Does your Houston employer need an ERISA audit?

On Behalf of | Sep 15, 2012 | ERISA |

Unless you are a human resources professional or you work in employment law here in Houston, you may not have heard that the Department of Labor is planning to ramp up its ERISA audits. ERISA, the Employee Retirement Income Security Act, is a set of laws that governs pensions and employee benefits. The DOL recently found that three of four benefit plans that it audits may contain an ERISA violation, which may be of great concern to Texas workers.

Because of these violations of employee rights, the organization that administers and enforces ERISA has planned to add staff to conduct more audits. In fact, according to the Human Resource Executive Online journal, it is more likely than not that any given company will be audited.

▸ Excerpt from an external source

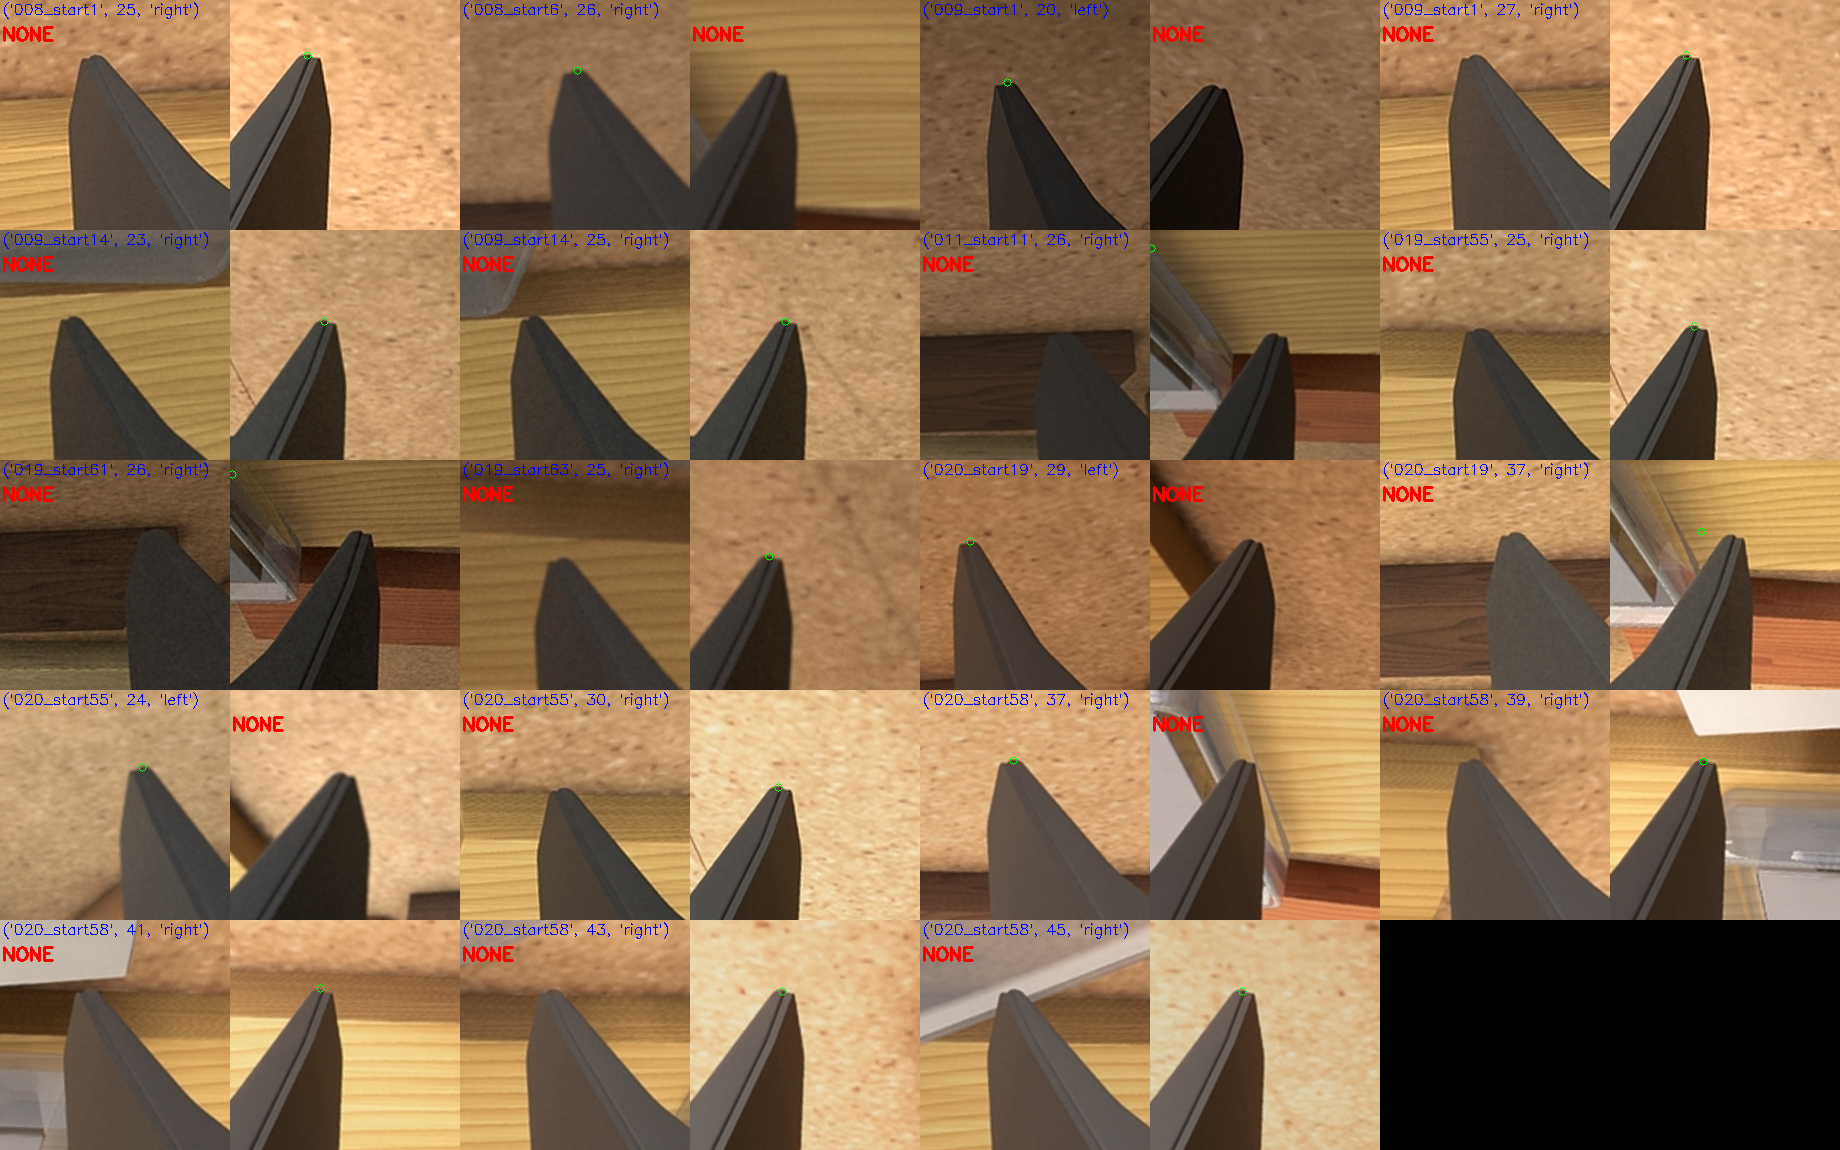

Both small and large employers can be found to be violating ERISA in a number of ways that negatively impact employees. This might be excluding workers who should be eligible for retirement or health benefits, such as part-time workers; it may also be not communicating to employees the plans for which they are eligible. Another issue might be failing to provide 401(k) statements and disclosures quarterly, or failing to tell participants the full costs of the plan and the nature of fees.

ERISA violations occur not always because employers or plan administrators want to cheat employees, but because they do not fully understand ERISA. ERISA is a very complex area of law, but making an error that hurts workers is wrong and needs to be corrected whether or not the error was deliberate.

While the DOL will hopefully catch and correct a great number of these broad ERISA mistakes or violations, employees will still need to ensure their rights are safeguarded if they are denied a retirement or insurance benefit. When an employee notices a discrepancy or has an issue with health or retirement benefits, he or she may be wise to seek counsel.